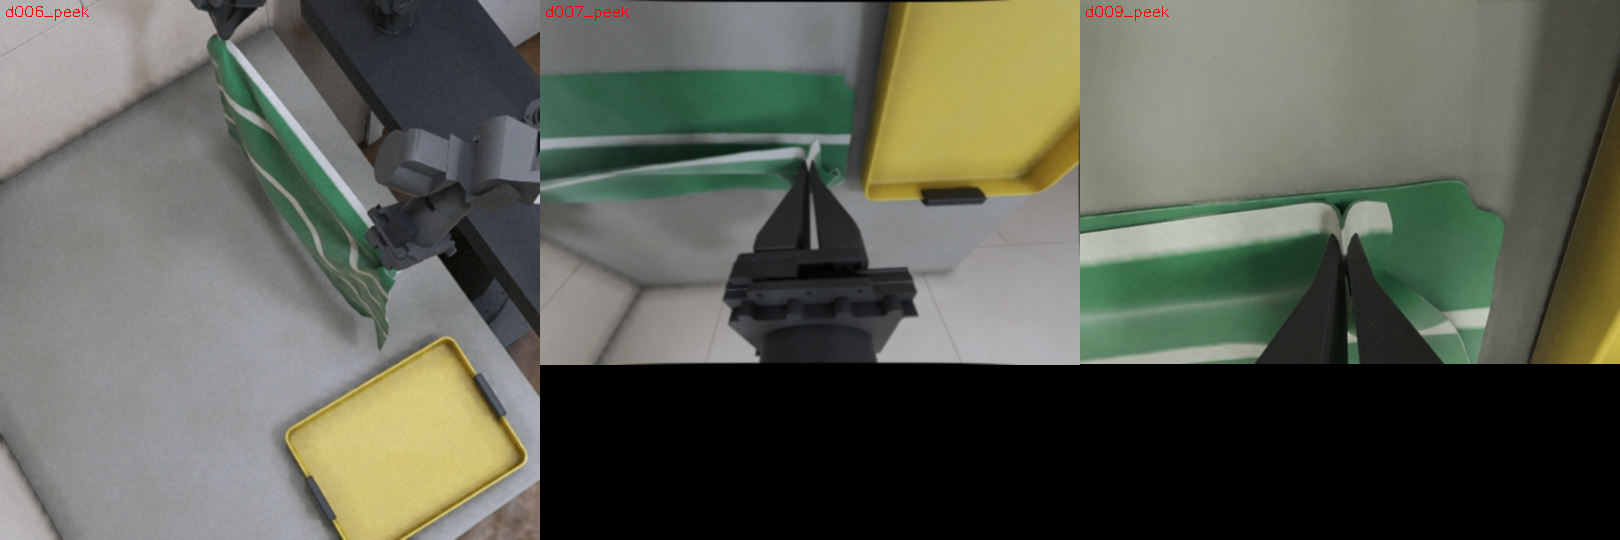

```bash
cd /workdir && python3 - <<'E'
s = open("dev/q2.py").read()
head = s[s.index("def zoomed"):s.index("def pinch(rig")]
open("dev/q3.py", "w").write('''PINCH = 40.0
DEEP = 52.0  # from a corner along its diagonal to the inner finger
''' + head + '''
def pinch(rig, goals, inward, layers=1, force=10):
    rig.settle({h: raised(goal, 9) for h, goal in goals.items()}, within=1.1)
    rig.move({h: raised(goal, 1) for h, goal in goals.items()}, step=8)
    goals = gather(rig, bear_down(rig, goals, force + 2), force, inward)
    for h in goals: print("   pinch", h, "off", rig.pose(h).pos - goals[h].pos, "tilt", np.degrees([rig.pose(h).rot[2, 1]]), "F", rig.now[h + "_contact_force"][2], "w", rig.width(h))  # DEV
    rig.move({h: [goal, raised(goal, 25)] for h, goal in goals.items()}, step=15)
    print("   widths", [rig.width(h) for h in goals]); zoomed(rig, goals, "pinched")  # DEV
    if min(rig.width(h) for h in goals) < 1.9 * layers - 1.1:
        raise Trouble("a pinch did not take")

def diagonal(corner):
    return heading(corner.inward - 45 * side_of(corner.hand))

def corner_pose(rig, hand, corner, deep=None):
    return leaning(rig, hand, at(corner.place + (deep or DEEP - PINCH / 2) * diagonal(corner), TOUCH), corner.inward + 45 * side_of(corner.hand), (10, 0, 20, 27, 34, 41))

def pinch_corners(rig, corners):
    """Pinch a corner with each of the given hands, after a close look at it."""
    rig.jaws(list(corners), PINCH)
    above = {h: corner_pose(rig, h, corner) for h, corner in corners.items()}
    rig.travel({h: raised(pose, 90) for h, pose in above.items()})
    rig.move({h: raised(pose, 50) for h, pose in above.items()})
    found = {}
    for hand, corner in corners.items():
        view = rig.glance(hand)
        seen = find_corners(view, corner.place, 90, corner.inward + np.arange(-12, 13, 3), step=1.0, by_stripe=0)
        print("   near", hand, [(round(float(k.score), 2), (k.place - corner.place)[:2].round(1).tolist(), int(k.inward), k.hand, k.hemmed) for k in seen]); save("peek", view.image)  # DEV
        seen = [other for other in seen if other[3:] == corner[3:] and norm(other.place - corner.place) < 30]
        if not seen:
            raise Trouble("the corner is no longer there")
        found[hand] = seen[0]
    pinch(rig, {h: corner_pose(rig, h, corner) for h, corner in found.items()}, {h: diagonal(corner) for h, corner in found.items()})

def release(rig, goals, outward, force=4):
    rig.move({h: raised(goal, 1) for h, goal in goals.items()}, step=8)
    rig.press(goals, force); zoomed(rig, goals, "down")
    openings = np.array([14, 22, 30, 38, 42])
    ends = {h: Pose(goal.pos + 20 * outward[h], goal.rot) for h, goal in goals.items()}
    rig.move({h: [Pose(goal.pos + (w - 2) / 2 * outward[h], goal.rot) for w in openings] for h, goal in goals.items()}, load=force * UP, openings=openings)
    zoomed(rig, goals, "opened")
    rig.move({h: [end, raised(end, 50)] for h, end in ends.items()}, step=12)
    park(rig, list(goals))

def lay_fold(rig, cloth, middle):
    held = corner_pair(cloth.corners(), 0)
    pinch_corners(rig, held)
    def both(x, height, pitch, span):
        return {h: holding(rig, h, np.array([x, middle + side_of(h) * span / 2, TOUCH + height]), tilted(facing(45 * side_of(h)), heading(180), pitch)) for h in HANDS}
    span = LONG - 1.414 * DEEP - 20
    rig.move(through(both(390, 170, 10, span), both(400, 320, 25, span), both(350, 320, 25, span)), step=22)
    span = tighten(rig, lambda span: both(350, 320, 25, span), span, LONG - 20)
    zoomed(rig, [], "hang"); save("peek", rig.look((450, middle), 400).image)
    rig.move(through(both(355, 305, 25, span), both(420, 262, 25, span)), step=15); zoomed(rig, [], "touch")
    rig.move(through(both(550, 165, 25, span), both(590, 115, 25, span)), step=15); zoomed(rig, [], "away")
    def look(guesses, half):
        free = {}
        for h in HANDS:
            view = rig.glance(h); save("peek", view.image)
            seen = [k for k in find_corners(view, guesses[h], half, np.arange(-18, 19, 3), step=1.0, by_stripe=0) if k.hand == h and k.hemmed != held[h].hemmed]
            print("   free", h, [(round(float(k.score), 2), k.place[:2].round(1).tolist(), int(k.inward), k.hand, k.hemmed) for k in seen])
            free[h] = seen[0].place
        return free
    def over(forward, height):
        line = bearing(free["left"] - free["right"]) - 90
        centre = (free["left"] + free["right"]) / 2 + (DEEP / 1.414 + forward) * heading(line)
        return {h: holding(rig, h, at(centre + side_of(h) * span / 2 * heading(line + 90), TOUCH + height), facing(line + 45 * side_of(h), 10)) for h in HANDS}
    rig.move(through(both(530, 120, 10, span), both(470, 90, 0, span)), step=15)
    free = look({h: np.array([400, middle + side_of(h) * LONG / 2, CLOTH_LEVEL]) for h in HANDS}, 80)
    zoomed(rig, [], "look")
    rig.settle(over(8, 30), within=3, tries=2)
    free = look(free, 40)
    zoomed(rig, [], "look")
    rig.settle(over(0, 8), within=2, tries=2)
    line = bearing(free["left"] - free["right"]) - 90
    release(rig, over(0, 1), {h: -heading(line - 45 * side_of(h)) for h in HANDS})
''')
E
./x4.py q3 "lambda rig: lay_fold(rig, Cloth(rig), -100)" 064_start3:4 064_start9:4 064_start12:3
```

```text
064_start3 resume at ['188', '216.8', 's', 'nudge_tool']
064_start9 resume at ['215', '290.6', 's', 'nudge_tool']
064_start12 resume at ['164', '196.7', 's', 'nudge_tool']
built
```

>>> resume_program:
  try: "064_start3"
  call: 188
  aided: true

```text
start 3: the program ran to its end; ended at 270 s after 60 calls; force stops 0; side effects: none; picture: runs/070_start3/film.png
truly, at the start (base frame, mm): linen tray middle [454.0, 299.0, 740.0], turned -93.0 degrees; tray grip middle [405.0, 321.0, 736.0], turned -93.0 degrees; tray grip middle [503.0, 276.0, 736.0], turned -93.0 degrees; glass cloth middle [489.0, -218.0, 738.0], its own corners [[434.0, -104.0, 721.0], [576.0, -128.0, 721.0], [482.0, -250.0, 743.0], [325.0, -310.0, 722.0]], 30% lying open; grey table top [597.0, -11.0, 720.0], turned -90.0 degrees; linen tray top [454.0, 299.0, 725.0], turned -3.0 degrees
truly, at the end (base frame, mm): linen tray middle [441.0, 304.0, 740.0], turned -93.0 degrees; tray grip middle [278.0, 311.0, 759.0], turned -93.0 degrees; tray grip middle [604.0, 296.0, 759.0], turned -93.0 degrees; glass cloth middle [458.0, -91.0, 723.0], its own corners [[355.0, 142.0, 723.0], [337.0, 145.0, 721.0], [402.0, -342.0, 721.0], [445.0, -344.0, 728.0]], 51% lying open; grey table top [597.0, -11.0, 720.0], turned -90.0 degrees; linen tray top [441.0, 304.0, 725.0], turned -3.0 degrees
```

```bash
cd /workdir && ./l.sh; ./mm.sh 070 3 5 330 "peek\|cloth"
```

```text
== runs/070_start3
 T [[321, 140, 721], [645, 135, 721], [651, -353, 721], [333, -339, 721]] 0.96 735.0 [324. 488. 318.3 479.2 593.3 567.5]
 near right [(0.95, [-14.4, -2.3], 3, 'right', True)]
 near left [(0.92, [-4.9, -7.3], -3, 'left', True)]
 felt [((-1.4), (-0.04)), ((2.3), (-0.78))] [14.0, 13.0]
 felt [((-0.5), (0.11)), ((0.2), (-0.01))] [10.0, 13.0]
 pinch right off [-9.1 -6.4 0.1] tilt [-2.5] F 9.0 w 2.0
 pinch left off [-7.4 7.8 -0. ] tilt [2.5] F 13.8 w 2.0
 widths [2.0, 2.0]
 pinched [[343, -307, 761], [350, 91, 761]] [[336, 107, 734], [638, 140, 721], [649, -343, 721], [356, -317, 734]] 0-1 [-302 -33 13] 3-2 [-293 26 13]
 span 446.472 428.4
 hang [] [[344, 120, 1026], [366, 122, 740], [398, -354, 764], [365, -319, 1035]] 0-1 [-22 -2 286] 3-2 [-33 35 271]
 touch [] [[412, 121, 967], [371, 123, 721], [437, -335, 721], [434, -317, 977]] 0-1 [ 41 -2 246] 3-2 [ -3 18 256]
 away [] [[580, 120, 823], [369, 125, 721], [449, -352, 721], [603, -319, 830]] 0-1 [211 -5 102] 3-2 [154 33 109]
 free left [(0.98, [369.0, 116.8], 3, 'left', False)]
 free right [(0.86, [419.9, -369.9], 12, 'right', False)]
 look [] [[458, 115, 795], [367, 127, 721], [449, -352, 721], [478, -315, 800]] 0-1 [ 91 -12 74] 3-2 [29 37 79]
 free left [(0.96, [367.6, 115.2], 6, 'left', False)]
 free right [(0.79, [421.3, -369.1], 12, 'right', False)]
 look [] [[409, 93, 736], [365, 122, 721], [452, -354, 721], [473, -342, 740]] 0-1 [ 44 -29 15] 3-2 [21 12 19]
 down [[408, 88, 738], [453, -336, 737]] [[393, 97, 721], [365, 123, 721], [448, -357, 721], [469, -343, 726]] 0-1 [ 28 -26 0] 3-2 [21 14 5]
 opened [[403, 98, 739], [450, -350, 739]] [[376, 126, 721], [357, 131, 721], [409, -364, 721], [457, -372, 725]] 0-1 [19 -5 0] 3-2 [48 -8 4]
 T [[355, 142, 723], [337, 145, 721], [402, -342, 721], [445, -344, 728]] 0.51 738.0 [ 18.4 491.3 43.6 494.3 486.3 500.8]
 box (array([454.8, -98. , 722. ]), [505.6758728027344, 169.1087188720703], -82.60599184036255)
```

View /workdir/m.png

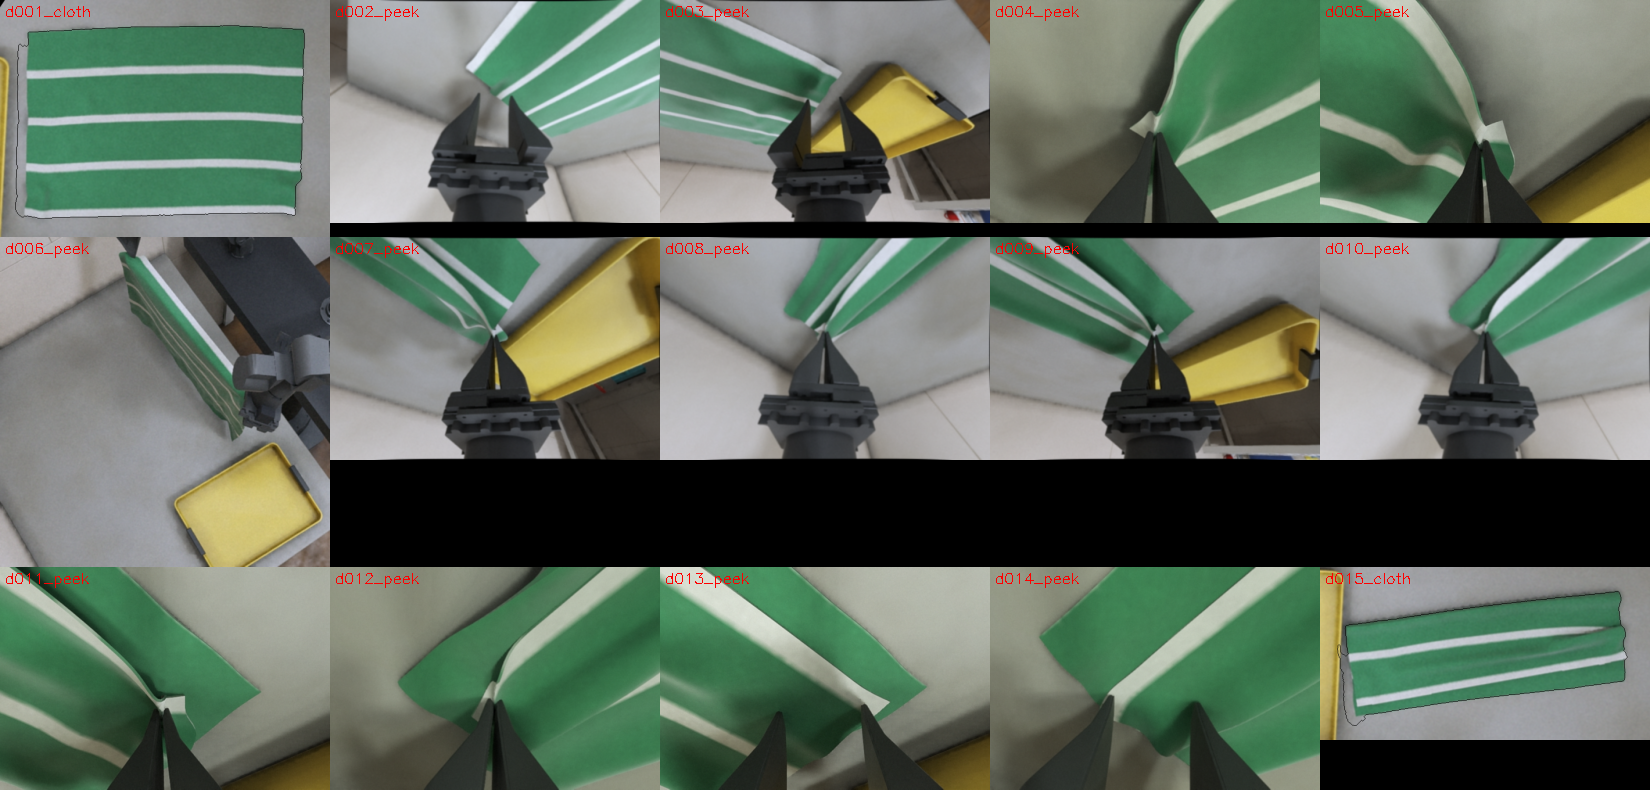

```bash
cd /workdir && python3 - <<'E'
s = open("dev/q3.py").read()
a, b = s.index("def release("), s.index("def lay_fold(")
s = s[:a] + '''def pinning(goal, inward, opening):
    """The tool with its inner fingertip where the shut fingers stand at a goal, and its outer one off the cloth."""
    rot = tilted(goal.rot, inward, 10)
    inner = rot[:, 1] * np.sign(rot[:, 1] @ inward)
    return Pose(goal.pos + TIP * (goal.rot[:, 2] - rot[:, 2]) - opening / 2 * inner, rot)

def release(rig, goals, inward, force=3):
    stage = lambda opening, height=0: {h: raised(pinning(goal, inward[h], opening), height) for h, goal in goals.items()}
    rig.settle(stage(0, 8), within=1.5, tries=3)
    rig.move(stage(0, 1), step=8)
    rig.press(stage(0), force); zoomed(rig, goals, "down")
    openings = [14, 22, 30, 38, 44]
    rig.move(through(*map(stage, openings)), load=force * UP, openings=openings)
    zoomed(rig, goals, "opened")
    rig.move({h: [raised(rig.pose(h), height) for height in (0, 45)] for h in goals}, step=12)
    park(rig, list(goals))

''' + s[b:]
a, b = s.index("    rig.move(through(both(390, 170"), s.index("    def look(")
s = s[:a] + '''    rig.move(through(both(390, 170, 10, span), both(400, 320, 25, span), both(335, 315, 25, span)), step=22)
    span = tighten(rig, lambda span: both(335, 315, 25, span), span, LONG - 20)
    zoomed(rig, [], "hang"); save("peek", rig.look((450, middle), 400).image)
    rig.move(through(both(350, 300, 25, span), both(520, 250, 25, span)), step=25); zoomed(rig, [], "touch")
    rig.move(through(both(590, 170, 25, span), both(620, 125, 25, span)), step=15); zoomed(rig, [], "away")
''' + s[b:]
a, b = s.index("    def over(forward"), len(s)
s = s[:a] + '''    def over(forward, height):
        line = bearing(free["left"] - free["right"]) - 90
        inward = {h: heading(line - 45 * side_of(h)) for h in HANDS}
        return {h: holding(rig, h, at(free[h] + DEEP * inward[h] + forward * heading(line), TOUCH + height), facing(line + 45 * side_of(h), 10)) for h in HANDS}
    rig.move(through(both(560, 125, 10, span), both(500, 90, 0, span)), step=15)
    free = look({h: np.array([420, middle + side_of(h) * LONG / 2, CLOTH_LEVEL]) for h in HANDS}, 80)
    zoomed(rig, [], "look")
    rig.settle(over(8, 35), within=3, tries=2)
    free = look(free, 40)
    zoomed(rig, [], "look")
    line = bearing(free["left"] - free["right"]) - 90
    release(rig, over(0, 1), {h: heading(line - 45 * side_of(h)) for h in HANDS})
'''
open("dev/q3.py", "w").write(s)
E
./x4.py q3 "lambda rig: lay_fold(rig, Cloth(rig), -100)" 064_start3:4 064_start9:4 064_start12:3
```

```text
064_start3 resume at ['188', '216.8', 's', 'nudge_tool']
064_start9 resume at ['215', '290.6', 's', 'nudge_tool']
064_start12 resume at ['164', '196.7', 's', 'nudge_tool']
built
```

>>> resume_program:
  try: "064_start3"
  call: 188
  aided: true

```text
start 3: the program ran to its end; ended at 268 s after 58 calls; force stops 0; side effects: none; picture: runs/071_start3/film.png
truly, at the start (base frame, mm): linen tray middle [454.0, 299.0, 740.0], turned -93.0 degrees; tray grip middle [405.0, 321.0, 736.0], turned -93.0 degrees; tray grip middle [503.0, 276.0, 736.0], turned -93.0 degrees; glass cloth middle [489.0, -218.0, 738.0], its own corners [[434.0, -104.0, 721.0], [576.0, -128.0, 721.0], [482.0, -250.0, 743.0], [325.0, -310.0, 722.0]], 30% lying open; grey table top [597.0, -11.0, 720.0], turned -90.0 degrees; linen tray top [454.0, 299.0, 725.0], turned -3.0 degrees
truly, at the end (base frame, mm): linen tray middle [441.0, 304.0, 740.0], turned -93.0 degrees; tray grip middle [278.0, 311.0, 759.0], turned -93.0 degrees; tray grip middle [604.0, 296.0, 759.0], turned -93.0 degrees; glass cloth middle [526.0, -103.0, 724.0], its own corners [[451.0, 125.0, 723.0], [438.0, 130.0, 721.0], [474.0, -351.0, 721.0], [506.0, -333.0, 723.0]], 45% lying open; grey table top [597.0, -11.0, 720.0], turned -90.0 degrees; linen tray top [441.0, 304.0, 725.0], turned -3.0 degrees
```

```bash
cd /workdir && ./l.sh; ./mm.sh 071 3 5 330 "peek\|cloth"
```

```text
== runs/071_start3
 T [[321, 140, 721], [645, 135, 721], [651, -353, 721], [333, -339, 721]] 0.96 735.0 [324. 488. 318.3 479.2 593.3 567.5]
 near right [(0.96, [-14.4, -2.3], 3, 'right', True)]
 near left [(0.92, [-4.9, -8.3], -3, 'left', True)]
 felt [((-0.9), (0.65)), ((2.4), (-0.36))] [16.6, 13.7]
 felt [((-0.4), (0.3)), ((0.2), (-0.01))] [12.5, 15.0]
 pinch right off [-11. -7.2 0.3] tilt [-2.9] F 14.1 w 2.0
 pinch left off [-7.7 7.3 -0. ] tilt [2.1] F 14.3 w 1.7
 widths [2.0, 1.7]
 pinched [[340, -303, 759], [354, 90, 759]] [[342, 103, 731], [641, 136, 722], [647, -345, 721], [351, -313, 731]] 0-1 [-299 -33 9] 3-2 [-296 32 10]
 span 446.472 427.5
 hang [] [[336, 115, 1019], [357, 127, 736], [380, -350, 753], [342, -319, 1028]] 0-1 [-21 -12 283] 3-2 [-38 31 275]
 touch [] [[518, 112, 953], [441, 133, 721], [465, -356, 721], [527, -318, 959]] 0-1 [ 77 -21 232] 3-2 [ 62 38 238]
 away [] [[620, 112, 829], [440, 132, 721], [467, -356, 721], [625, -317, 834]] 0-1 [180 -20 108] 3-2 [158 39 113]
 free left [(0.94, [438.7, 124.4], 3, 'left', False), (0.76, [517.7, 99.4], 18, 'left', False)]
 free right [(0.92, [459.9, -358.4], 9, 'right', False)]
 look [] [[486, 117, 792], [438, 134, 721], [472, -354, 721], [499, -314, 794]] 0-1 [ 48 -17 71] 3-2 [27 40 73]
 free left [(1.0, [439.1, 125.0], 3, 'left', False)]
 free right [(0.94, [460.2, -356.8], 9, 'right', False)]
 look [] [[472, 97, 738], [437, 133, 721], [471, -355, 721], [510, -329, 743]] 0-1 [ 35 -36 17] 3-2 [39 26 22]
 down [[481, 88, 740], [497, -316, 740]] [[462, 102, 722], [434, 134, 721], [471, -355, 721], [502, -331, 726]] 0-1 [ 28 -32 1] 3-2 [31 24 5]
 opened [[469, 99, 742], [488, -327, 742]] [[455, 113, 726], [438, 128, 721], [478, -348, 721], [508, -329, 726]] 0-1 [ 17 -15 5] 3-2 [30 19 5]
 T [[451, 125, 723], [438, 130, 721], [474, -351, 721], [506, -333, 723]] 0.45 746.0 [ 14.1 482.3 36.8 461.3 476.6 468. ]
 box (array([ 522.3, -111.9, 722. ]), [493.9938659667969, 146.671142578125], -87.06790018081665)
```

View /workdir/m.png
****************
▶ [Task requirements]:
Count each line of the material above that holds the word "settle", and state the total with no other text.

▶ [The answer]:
5